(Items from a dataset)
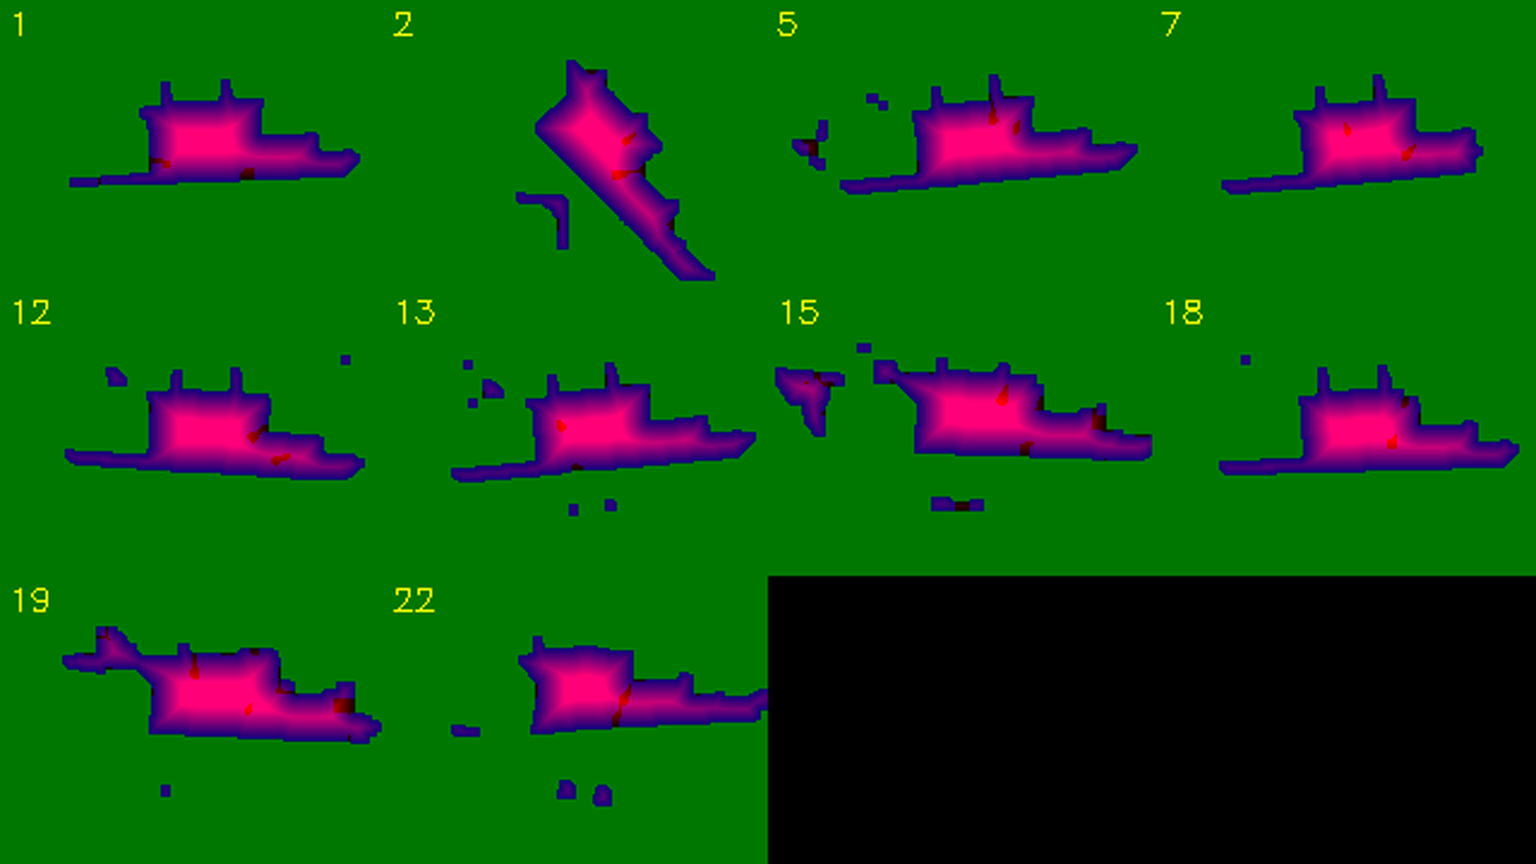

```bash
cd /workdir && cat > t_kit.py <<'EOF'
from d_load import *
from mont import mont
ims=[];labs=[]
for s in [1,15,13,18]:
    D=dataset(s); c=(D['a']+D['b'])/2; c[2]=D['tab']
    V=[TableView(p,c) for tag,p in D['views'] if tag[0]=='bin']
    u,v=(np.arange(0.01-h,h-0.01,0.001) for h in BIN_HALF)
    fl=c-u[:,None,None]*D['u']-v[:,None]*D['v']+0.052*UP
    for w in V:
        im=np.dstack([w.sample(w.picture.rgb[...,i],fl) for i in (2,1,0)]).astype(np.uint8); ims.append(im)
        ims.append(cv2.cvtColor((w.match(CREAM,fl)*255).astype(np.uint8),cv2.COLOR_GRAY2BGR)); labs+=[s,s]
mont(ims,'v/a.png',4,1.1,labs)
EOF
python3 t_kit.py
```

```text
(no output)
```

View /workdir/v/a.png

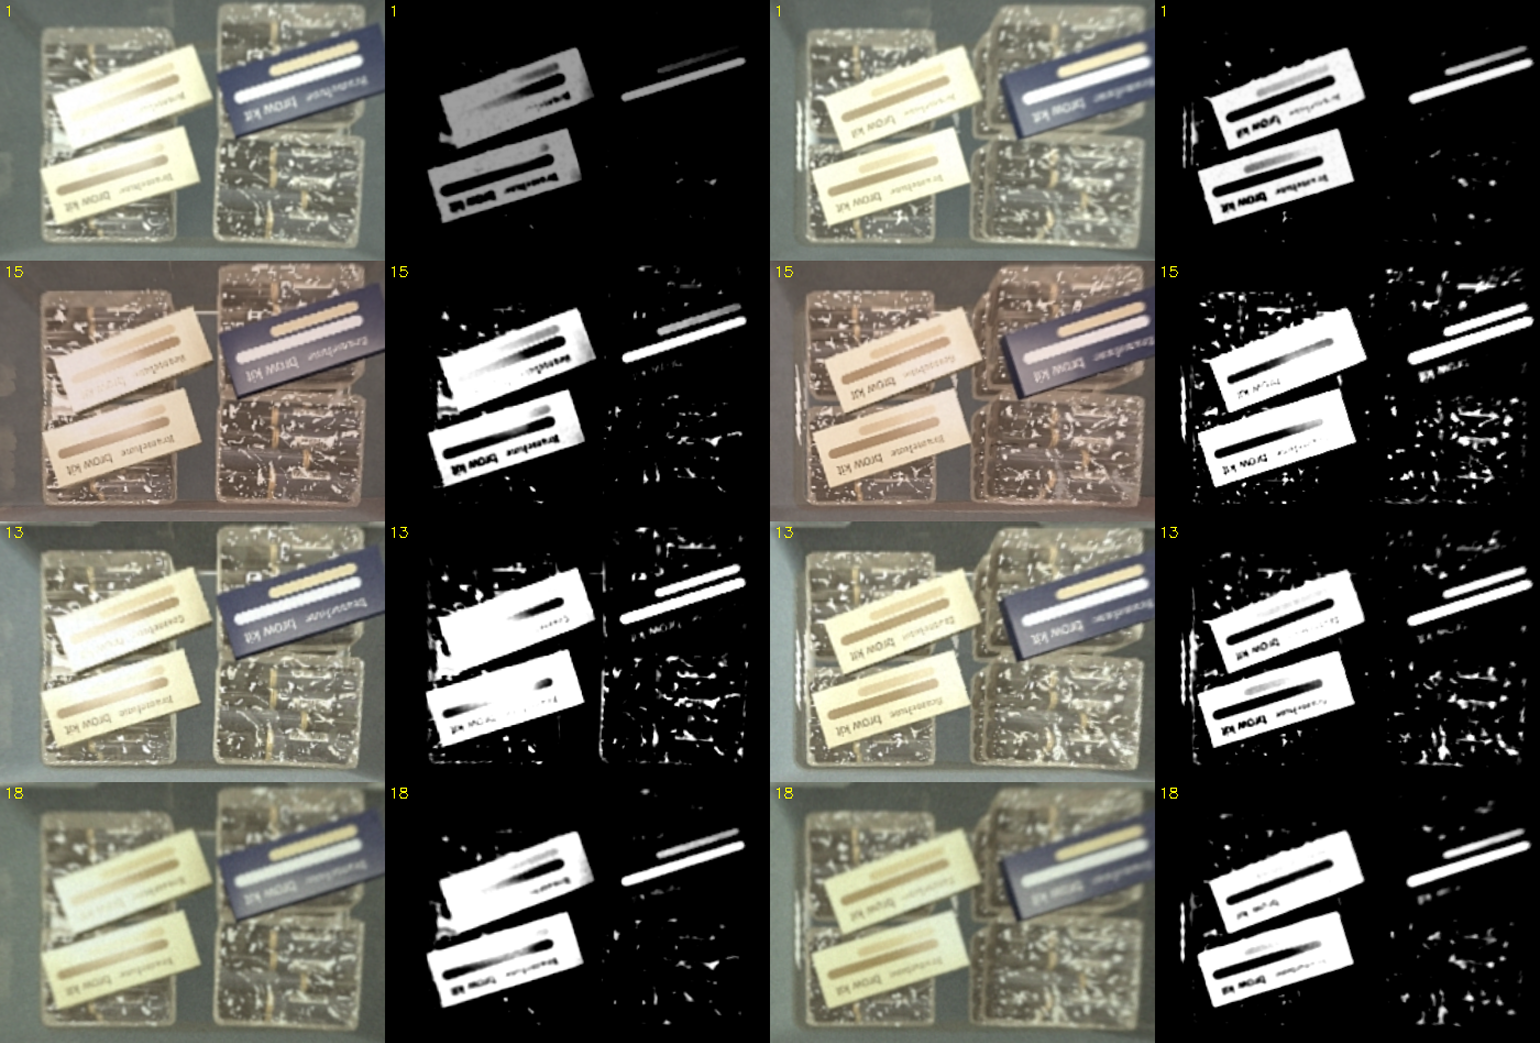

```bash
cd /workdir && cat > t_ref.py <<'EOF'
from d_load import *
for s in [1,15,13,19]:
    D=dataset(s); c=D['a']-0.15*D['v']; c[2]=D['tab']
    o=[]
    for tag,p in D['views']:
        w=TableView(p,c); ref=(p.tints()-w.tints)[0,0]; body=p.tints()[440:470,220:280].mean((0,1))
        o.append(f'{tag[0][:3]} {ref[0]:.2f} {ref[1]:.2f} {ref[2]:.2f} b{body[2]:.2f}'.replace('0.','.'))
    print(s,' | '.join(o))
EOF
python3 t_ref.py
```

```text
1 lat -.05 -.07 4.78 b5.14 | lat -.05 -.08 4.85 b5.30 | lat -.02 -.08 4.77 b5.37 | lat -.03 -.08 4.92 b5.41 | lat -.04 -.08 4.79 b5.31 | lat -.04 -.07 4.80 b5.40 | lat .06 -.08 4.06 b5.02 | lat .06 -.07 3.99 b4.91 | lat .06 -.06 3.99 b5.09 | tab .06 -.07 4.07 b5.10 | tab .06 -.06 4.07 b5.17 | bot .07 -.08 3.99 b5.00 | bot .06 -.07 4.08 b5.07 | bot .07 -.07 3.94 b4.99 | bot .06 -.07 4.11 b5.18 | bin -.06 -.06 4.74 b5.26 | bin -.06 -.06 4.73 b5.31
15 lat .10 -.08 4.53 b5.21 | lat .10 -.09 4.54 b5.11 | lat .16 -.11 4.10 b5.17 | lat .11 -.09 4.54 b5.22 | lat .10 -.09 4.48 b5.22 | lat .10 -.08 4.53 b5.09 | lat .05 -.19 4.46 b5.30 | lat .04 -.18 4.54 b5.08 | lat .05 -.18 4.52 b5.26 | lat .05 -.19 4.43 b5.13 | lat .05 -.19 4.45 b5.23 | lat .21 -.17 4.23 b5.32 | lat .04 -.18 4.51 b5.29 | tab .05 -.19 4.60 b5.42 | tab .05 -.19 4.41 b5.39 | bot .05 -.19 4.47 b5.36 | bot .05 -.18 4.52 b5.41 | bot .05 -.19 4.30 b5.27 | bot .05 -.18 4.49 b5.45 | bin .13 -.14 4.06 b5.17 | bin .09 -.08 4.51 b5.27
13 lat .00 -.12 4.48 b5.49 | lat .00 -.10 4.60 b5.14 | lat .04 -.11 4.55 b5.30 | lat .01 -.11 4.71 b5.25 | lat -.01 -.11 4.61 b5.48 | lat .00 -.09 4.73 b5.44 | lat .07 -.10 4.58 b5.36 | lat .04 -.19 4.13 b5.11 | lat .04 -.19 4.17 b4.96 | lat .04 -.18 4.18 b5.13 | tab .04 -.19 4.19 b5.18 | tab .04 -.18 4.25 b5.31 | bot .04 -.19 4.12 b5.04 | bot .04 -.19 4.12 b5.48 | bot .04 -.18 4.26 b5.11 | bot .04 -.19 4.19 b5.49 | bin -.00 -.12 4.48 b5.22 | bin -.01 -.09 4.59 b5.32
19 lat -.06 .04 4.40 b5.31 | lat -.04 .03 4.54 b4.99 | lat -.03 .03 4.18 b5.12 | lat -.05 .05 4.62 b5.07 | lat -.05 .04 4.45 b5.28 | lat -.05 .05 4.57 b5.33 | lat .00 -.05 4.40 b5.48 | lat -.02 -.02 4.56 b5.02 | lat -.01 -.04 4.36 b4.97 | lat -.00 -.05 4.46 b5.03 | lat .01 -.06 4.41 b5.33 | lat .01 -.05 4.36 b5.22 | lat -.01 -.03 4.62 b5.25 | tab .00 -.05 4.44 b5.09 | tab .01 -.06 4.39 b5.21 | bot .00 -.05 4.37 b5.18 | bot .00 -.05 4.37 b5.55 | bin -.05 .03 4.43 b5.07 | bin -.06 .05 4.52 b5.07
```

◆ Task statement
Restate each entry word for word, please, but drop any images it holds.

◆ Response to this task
```bash
cd /workdir && cat > t_kit.py <<'EOF'
from d_load import *
from mont import mont
ims=[];labs=[]
for s in [1,15,13,18]:
    D=dataset(s); c=(D['a']+D['b'])/2; c[2]=D['tab']
    V=[TableView(p,c) for tag,p in D['views'] if tag[0]=='bin']
    u,v=(np.arange(0.01-h,h-0.01,0.001) for h in BIN_HALF)
    fl=c-u[:,None,None]*D['u']-v[:,None]*D['v']+0.052*UP
    for w in V:
        im=np.dstack([w.sample(w.picture.rgb[...,i],fl) for i in (2,1,0)]).astype(np.uint8); ims.append(im)
        ims.append(cv2.cvtColor((w.match(CREAM,fl)*255).astype(np.uint8),cv2.COLOR_GRAY2BGR)); labs+=[s,s]
mont(ims,'v/a.png',4,1.1,labs)
EOF
python3 t_kit.py
```

```text
(no output)
```

View /workdir/v/a.png


```bash
cd /workdir && cat > t_ref.py <<'EOF'
from d_load import *
for s in [1,15,13,19]:
    D=dataset(s); c=D['a']-0.15*D['v']; c[2]=D['tab']
    o=[]
    for tag,p in D['views']:
        w=TableView(p,c); ref=(p.tints()-w.tints)[0,0]; body=p.tints()[440:470,220:280].mean((0,1))
        o.append(f'{tag[0][:3]} {ref[0]:.2f} {ref[1]:.2f} {ref[2]:.2f} b{body[2]:.2f}'.replace('0.','.'))
    print(s,' | '.join(o))
EOF
python3 t_ref.py
```

```text
1 lat -.05 -.07 4.78 b5.14 | lat -.05 -.08 4.85 b5.30 | lat -.02 -.08 4.77 b5.37 | lat -.03 -.08 4.92 b5.41 | lat -.04 -.08 4.79 b5.31 | lat -.04 -.07 4.80 b5.40 | lat .06 -.08 4.06 b5.02 | lat .06 -.07 3.99 b4.91 | lat .06 -.06 3.99 b5.09 | tab .06 -.07 4.07 b5.10 | tab .06 -.06 4.07 b5.17 | bot .07 -.08 3.99 b5.00 | bot .06 -.07 4.08 b5.07 | bot .07 -.07 3.94 b4.99 | bot .06 -.07 4.11 b5.18 | bin -.06 -.06 4.74 b5.26 | bin -.06 -.06 4.73 b5.31
15 lat .10 -.08 4.53 b5.21 | lat .10 -.09 4.54 b5.11 | lat .16 -.11 4.10 b5.17 | lat .11 -.09 4.54 b5.22 | lat .10 -.09 4.48 b5.22 | lat .10 -.08 4.53 b5.09 | lat .05 -.19 4.46 b5.30 | lat .04 -.18 4.54 b5.08 | lat .05 -.18 4.52 b5.26 | lat .05 -.19 4.43 b5.13 | lat .05 -.19 4.45 b5.23 | lat .21 -.17 4.23 b5.32 | lat .04 -.18 4.51 b5.29 | tab .05 -.19 4.60 b5.42 | tab .05 -.19 4.41 b5.39 | bot .05 -.19 4.47 b5.36 | bot .05 -.18 4.52 b5.41 | bot .05 -.19 4.30 b5.27 | bot .05 -.18 4.49 b5.45 | bin .13 -.14 4.06 b5.17 | bin .09 -.08 4.51 b5.27
13 lat .00 -.12 4.48 b5.49 | lat .00 -.10 4.60 b5.14 | lat .04 -.11 4.55 b5.30 | lat .01 -.11 4.71 b5.25 | lat -.01 -.11 4.61 b5.48 | lat .00 -.09 4.73 b5.44 | lat .07 -.10 4.58 b5.36 | lat .04 -.19 4.13 b5.11 | lat .04 -.19 4.17 b4.96 | lat .04 -.18 4.18 b5.13 | tab .04 -.19 4.19 b5.18 | tab .04 -.18 4.25 b5.31 | bot .04 -.19 4.12 b5.04 | bot .04 -.19 4.12 b5.48 | bot .04 -.18 4.26 b5.11 | bot .04 -.19 4.19 b5.49 | bin -.00 -.12 4.48 b5.22 | bin -.01 -.09 4.59 b5.32
19 lat -.06 .04 4.40 b5.31 | lat -.04 .03 4.54 b4.99 | lat -.03 .03 4.18 b5.12 | lat -.05 .05 4.62 b5.07 | lat -.05 .04 4.45 b5.28 | lat -.05 .05 4.57 b5.33 | lat .00 -.05 4.40 b5.48 | lat -.02 -.02 4.56 b5.02 | lat -.01 -.04 4.36 b4.97 | lat -.00 -.05 4.46 b5.03 | lat .01 -.06 4.41 b5.33 | lat .01 -.05 4.36 b5.22 | lat -.01 -.03 4.62 b5.25 | tab .00 -.05 4.44 b5.09 | tab .01 -.06 4.39 b5.21 | bot .00 -.05 4.37 b5.18 | bot .00 -.05 4.37 b5.55 | bin -.05 .03 4.43 b5.07 | bin -.06 .05 4.52 b5.07
```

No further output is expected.